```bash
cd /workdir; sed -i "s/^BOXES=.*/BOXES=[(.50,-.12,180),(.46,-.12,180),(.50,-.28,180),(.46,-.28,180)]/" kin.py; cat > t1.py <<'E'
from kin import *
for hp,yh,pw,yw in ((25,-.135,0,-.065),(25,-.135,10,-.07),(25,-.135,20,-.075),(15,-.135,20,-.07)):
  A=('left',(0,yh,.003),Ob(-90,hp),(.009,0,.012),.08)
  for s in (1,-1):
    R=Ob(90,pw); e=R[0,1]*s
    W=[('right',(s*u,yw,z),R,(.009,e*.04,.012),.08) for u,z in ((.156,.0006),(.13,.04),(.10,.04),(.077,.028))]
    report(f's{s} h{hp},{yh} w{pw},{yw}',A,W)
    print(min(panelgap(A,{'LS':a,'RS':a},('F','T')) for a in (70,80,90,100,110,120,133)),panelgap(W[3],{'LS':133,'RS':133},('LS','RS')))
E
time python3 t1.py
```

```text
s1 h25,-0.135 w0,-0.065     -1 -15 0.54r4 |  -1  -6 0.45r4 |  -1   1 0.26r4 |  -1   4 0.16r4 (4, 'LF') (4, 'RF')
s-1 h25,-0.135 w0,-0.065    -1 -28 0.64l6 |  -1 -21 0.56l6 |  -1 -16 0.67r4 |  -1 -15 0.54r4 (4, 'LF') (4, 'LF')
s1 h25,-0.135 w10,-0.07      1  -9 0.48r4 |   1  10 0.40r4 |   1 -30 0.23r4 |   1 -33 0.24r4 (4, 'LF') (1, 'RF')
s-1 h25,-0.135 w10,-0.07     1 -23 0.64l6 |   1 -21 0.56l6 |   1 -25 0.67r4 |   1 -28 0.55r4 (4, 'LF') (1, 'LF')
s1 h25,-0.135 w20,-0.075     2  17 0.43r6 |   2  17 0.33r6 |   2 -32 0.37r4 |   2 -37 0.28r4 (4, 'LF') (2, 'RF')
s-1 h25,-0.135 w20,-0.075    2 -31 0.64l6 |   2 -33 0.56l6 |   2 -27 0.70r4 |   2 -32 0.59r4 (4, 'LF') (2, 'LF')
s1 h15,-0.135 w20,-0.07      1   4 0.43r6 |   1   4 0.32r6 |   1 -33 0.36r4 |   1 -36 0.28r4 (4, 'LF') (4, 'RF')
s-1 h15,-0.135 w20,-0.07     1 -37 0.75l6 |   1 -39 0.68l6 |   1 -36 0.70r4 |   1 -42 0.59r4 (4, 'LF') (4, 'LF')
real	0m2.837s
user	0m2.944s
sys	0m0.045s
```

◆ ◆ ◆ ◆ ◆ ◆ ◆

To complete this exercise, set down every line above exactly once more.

```bash
cd /workdir; sed -i "s/^BOXES=.*/BOXES=[(.50,-.12,180),(.46,-.12,180),(.50,-.28,180),(.46,-.28,180)]/" kin.py; cat > t1.py <<'E'
from kin import *
for hp,yh,pw,yw in ((25,-.135,0,-.065),(25,-.135,10,-.07),(25,-.135,20,-.075),(15,-.135,20,-.07)):
  A=('left',(0,yh,.003),Ob(-90,hp),(.009,0,.012),.08)
  for s in (1,-1):
    R=Ob(90,pw); e=R[0,1]*s
    W=[('right',(s*u,yw,z),R,(.009,e*.04,.012),.08) for u,z in ((.156,.0006),(.13,.04),(.10,.04),(.077,.028))]
    report(f's{s} h{hp},{yh} w{pw},{yw}',A,W)
    print(min(panelgap(A,{'LS':a,'RS':a},('F','T')) for a in (70,80,90,100,110,120,133)),panelgap(W[3],{'LS':133,'RS':133},('LS','RS')))
E
time python3 t1.py
```

```text
s1 h25,-0.135 w0,-0.065     -1 -15 0.54r4 |  -1  -6 0.45r4 |  -1   1 0.26r4 |  -1   4 0.16r4 (4, 'LF') (4, 'RF')
s-1 h25,-0.135 w0,-0.065    -1 -28 0.64l6 |  -1 -21 0.56l6 |  -1 -16 0.67r4 |  -1 -15 0.54r4 (4, 'LF') (4, 'LF')
s1 h25,-0.135 w10,-0.07      1  -9 0.48r4 |   1  10 0.40r4 |   1 -30 0.23r4 |   1 -33 0.24r4 (4, 'LF') (1, 'RF')
s-1 h25,-0.135 w10,-0.07     1 -23 0.64l6 |   1 -21 0.56l6 |   1 -25 0.67r4 |   1 -28 0.55r4 (4, 'LF') (1, 'LF')
s1 h25,-0.135 w20,-0.075     2  17 0.43r6 |   2  17 0.33r6 |   2 -32 0.37r4 |   2 -37 0.28r4 (4, 'LF') (2, 'RF')
s-1 h25,-0.135 w20,-0.075    2 -31 0.64l6 |   2 -33 0.56l6 |   2 -27 0.70r4 |   2 -32 0.59r4 (4, 'LF') (2, 'LF')
s1 h15,-0.135 w20,-0.07      1   4 0.43r6 |   1   4 0.32r6 |   1 -33 0.36r4 |   1 -36 0.28r4 (4, 'LF') (4, 'RF')
s-1 h15,-0.135 w20,-0.07     1 -37 0.75l6 |   1 -39 0.68l6 |   1 -36 0.70r4 |   1 -42 0.59r4 (4, 'LF') (4, 'LF')
real	0m2.837s
user	0m2.944s
sys	0m0.045s
```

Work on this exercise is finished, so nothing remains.